La coincidencia en el tiempo ha convertido en episodios casi gemelos la retirada de EE UU de Afganistán y la conmemoración del vigésimo aniversario del 11-S. Abrumado por las críticas al caos que rodeó el repliegue, el presidente Joe Biden intenta ganarse el favor de los familiares de las víctimas de los atentados de Al Qaeda al firmar una orden ejecu-
tiva que ordena revisar documentos todavía secretos de la investigación gubernamental de los ataques a las Torres Gemelas y el Pentágono, con la intención de desclasificarlos. El movimiento se produce en vísperas de la conmemoración de la efeméride, pero tras el gesto alienta también la intención de cerrar el capítulo afgano. El vínculo entre ambos acontecimientos es indisoluble -EE UU intervino en Afganistán en 2001 en busca de los terroristas de Al Qaeda-, aunque el decreto firmado hoy responde en concreto a la petición de más de 1,600 familiares de las casi 3,000 víctimas mortales de los ataques, para que desclasifique información confidencial. Según un comunicado emitido por la Casa Blanca, Biden se ha dirigido al fiscal general, Merrick Garland, y otros organismos implicados para que procedan a la desclasificación “en un plazo de seis meses”.

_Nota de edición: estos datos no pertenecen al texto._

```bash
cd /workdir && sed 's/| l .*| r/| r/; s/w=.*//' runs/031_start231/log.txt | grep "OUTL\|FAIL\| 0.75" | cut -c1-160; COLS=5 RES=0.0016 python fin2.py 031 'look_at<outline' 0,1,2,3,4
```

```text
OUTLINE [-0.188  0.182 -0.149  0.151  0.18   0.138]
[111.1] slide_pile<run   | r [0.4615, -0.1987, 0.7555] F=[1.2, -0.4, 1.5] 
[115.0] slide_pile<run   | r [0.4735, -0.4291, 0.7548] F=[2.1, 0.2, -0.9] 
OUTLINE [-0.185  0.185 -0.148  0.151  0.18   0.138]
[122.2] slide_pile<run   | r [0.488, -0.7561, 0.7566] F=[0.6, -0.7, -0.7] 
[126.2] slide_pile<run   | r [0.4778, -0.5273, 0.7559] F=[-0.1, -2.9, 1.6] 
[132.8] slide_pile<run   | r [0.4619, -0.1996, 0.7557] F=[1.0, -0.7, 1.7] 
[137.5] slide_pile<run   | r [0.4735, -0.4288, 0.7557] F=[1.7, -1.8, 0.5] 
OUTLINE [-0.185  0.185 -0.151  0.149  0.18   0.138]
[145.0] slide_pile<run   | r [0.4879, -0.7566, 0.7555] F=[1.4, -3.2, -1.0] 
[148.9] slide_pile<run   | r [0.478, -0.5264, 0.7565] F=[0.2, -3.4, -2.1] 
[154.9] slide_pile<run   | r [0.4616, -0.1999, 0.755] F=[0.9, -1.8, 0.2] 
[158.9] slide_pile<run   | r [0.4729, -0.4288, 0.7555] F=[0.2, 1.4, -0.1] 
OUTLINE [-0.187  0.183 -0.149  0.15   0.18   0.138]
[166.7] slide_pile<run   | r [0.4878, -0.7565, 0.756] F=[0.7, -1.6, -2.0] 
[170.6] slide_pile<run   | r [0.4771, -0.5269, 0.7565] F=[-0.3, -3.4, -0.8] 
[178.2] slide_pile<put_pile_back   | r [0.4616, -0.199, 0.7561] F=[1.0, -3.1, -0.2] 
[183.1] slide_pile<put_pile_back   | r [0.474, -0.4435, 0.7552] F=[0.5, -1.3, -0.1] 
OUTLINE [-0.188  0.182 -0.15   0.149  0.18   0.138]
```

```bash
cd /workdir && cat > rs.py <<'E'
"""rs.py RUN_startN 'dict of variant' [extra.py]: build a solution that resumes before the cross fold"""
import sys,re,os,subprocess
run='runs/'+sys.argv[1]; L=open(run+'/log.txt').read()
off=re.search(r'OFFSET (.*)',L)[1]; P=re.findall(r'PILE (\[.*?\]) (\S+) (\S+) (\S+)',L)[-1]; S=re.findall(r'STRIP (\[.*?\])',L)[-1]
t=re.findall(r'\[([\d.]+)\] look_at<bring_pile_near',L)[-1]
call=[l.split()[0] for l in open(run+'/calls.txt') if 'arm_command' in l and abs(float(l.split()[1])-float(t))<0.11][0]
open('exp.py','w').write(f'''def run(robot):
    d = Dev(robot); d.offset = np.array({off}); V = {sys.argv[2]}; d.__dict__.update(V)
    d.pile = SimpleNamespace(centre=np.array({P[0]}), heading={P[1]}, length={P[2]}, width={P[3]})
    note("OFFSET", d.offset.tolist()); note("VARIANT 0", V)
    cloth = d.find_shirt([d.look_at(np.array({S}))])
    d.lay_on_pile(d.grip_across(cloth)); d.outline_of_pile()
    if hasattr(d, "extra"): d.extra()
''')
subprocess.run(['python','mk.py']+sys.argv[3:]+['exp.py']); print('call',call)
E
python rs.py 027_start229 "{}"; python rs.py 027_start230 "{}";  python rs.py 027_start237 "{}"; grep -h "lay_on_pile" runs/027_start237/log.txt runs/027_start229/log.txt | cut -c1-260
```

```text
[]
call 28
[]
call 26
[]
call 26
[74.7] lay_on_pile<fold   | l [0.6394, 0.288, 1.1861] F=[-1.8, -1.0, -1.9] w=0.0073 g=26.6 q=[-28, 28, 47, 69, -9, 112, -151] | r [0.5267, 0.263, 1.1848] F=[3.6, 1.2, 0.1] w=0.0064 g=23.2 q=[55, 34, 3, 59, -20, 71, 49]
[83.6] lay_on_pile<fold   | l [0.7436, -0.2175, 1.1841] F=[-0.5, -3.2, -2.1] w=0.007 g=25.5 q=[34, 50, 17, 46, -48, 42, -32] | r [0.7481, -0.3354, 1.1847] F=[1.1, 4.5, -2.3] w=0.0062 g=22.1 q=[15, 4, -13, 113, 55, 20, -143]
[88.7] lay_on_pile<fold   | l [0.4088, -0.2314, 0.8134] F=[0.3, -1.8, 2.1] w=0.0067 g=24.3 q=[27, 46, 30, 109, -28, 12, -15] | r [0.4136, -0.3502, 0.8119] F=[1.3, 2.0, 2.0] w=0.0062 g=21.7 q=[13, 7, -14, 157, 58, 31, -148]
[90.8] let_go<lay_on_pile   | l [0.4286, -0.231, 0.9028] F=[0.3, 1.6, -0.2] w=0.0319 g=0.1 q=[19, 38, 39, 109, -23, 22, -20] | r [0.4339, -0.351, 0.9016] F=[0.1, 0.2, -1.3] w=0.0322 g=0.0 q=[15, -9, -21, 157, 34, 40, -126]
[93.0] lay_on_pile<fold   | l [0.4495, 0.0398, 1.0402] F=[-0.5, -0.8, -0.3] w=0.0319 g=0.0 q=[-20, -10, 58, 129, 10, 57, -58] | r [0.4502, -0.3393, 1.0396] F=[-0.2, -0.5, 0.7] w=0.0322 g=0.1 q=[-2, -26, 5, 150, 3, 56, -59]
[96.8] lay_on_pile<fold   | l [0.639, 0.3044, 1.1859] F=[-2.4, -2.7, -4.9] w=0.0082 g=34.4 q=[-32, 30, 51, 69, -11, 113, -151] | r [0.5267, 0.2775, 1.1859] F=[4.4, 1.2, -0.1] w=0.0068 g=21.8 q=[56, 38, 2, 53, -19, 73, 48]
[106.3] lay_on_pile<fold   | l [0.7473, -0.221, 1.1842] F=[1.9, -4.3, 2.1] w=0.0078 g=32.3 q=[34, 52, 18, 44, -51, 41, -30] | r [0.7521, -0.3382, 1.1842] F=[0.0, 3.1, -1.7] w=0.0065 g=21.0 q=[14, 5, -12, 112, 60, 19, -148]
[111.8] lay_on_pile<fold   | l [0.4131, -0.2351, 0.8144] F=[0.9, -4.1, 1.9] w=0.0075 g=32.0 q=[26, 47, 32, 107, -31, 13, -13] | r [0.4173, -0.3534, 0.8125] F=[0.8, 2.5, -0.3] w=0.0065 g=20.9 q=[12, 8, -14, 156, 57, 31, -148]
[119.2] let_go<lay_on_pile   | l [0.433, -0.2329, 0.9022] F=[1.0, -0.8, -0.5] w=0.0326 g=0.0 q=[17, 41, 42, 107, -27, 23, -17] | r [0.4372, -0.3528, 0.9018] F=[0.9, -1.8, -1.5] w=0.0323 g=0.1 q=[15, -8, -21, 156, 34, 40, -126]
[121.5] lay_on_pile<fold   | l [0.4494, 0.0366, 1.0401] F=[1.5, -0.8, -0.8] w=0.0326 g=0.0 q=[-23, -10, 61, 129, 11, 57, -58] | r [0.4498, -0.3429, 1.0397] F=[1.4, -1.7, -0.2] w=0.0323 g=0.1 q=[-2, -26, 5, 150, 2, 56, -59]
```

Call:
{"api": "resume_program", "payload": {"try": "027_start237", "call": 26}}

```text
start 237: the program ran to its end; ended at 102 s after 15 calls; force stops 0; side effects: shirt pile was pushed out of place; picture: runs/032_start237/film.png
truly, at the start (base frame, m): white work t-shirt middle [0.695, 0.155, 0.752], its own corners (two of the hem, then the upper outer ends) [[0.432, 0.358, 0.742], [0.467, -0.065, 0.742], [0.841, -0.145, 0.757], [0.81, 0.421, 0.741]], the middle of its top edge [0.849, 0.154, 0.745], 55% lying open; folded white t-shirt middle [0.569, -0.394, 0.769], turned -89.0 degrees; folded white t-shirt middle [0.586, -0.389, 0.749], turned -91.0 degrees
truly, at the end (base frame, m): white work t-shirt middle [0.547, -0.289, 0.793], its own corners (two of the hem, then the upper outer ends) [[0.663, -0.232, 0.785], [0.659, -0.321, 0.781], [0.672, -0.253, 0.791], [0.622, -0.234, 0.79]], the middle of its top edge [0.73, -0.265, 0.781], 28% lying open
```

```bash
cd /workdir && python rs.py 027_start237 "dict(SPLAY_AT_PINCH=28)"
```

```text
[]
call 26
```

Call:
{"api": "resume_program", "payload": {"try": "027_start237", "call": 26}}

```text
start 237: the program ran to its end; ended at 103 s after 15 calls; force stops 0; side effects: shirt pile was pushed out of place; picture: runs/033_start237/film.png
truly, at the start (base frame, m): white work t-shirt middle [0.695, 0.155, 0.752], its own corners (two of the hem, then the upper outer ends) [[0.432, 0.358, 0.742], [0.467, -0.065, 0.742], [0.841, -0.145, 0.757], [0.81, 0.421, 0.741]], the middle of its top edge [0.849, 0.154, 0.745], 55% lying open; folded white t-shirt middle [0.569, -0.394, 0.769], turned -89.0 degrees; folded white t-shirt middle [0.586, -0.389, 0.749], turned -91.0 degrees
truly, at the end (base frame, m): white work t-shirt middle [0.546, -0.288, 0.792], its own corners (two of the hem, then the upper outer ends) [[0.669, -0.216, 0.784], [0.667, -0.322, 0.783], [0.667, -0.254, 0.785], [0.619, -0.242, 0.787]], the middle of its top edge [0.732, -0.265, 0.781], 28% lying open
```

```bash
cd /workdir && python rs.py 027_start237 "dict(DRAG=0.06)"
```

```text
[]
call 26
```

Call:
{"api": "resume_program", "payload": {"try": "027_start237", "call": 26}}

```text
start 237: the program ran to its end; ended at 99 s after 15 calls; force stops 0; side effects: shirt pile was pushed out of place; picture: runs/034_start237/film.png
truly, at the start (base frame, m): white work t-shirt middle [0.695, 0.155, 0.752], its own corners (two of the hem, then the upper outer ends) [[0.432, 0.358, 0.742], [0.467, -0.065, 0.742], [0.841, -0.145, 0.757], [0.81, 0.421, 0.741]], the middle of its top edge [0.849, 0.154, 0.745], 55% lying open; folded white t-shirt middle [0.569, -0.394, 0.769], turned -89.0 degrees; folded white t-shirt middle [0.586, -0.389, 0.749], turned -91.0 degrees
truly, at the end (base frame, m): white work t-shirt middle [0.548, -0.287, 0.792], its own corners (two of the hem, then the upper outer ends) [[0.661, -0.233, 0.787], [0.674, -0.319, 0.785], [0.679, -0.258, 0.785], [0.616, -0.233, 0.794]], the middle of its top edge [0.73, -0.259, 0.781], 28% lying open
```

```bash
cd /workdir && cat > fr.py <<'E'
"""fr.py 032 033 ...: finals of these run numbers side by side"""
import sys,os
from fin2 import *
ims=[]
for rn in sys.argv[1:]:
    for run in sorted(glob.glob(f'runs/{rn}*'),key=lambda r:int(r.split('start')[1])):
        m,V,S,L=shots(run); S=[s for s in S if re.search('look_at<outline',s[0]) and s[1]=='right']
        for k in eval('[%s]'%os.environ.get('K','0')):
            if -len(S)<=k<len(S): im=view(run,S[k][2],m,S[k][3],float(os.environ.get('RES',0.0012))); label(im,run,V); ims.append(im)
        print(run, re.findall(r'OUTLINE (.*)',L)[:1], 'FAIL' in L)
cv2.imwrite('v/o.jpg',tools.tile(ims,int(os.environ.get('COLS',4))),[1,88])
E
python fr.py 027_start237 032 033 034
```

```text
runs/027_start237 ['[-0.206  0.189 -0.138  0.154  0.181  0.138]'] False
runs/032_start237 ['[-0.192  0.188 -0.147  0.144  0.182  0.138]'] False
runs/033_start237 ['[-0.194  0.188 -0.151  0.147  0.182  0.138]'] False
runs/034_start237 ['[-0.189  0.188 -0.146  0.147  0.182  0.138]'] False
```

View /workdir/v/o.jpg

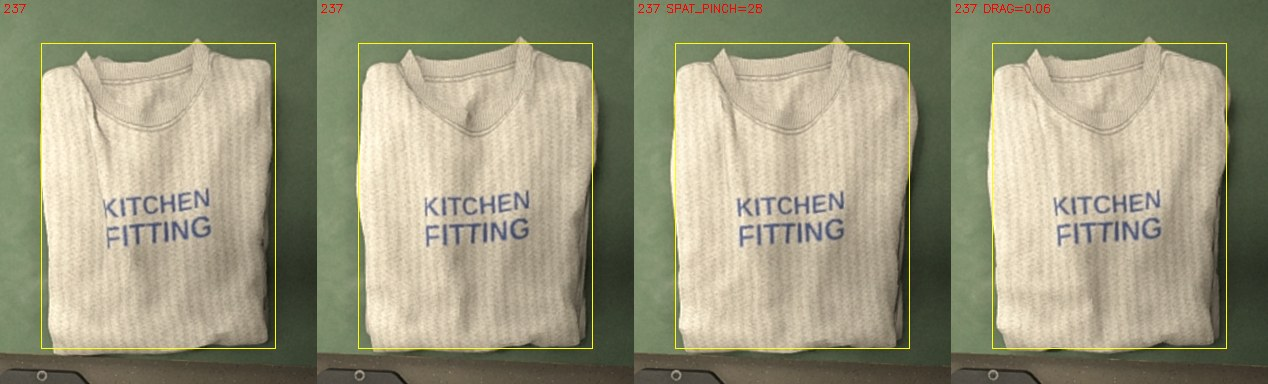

“No debemos olvidar nunca el dolor permanente de las familias y los seres queridos de los 2.977 inocentes que murieron en el peor atentado terrorista de nuestra historia. Para ellos, no solo fue
una tragedia nacional e internacional. Fue un drama personal”, ha recordado Biden. Familiares y amigos de centenares de víctimas habían advertido al mandatario que no sería bien recibido en Nueva York, durante los actos conmemorativos, si no lo hacía. La firma del decreto obedece también, según el comunicado, a una de sus promesas de campaña. Hace exactamente un mes, el Departamento de Justicia anunció que el FBI había decidido revisar los documentos sobre el 11-S para “hallar información adicional que pueda divulgarse lo antes posible”. Los familiares de las víctimas habían reclamado poco antes la publicación de todos los documentos que demuestran la implicación de Arabia Saudí en los ataques. En el alero está la tradicional alianza, no exenta de tiranteces, entre los dos países, en la que la Administración de Joe Biden parece haber impreso un giro.